Y aura-t-il un cabinet Abou Mazen ?

Par Léonard VINCENT, le 20 avril 2003 à 15h25 , mis à jour le 20 avril 2003 à 16h00

Le Premier ministre palestinien désigné a menacé de démissionner à trois jours de l'expiration du délai pour former son gouvernement. Un conflit l'oppose à Yasser Arafat sur le choix du futur ministre de l'Intérieur.

Photo : Awad AWAD (AFP) © INTERNE

Dans les territoires palestiniens, les initiatives du nouveau Premier ministre réformateur Mahmoud Abbas, dit aussi "Abou Mazen", crispent les vieux piliers de la société palestinienne. Censé présenter son gouvernement d'ici à mercredi, le nouveau numéro 2 palestinien se heurte à la mauvaise volonté têtue du président Yasser Arafat qui l'a nommé à contrecœur et aux résistances d'un système gangréné.
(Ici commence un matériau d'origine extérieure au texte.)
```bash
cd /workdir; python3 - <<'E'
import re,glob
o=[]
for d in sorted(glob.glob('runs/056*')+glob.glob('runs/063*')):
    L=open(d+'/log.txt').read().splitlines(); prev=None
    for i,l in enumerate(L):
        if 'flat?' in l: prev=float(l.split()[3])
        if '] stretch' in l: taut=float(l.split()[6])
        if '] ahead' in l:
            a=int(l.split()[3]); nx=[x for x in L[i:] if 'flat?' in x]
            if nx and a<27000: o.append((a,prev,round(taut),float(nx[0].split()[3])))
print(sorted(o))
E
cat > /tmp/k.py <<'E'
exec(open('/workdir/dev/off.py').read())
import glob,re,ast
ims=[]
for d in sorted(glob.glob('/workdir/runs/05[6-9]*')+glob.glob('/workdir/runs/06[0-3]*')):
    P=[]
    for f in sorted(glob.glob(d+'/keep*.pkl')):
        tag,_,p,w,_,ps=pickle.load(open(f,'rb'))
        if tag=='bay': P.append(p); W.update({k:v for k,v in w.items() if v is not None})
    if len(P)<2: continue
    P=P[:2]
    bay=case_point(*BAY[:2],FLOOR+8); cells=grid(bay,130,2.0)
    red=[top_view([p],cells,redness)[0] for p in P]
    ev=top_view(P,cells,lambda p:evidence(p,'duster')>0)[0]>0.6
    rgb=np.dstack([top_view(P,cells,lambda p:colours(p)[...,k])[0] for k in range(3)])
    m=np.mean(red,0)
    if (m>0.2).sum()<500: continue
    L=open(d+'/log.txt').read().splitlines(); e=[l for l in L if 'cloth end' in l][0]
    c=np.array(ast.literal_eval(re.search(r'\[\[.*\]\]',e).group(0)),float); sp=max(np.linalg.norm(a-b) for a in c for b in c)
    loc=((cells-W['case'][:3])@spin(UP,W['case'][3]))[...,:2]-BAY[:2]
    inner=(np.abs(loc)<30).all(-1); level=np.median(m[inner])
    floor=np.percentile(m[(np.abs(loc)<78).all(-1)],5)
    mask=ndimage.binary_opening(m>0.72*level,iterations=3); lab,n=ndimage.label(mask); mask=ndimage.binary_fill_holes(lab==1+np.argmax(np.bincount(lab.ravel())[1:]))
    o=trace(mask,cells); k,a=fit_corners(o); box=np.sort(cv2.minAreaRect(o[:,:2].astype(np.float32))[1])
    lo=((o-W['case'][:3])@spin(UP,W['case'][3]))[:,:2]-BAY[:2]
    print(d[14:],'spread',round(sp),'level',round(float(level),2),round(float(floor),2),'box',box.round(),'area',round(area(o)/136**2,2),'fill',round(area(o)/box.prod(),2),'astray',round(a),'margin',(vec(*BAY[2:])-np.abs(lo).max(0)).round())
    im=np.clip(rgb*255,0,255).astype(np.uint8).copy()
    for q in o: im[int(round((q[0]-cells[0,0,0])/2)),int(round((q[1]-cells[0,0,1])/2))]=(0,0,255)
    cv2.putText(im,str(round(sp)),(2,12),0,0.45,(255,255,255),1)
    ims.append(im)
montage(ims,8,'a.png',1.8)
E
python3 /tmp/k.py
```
Stupéfait par la corruption

Mahmoud Abbas a commencé par passer le plus clair de ses premières semaines de mandat dans la bande de Gaza, qui ne subit pas la réoccupation des Forces de défense israéliennes et où les institutions de l'Autorité autonome fonctionnent toujours. Stupéfait par le degré de corruption règnant dans les services de sécurité, l'institution du racket et de l'insubordination, le Premier ministre avait convenu avec le président palestinien de réformer l'ensemble de ces structures, qui le plus souvent se comportent en milices claniques. Or, Yasser Arafat entend conserver la haute main sur ces services.

Principal sujet de discorde : Mahmoud Abbas souhaiterait s'entourer d'hommes de confiance et de têtes nouvelles susceptibles de bousculer les tabous d'une société militarisée et meurtrie. Le nouveau Premier ministre, qui a les faveurs de l'ensemble de la communauté internationale, s'est à plusieurs reprises prononcé pour une "démilitarisation" de l'Intifada qui permettrait la reprise du dialogue avec Israël en vue d'un règlement politique. Selon son projet, les "Brigades des martyrs d'Al-Aqsa", groupe terroriste issu du Fatah, devraient déposer les armes.

Mais, outre qu'il s'est déjà fait imposer un Premier ministre, le président Arafat n'entend pas se laisser imposer la présence d'hommes qu'il a personnellement mis à la porte, comme le colonel Mohammed Dahlan, qui a certes les épaules pour affronter les factions armées, mais avec lequel il s'est violemment brouillé l'année dernière. Mahmoud Abbas, qui insiste pour le nommer ministre de l'Intérieur, a donc quitté samedi soir une réunion à Ramallah pour exprimer son mécontentement. S'il échoue à former son cabinet d'ici la date-limite, le président Arafat devra, selon la loi, désigner un candidat de substitution.

Après le gouvernement, les pourparlers

Sa nomination avait pourtant laissé naître quelques espoirs en vue de relancer les négociations avec les Israéliens. "Si Abou Mazen dispose de pouvoirs effectifs et entreprend de lutter contre le terrorisme et de faire respecter la loi et l'ordre, nous serons disposés à lever les barrages routiers, relâcher des prisonniers et transférer aux Palestiniens des fonds qui leur sont dûs", avait affirmé la semaine dernière un responsable israélien sous condition d'anonymat. Il avait ajouté que le Premier ministre Ariel Sharon, qui a jadis rencontré Mahmoud Abbas à plusieurs reprises, souhaitait le revoir après la formation de son cabinet.

Entre-temps, le président américain George W. Bush a annoncé qu'il publierait la "feuille de route", plan de paix international prévoyant la création d'un Etat palestinien d'ici 2005, immédiatement après l'investiture du nouveau palestinien gouvernement, qui décidemment se fait attendre.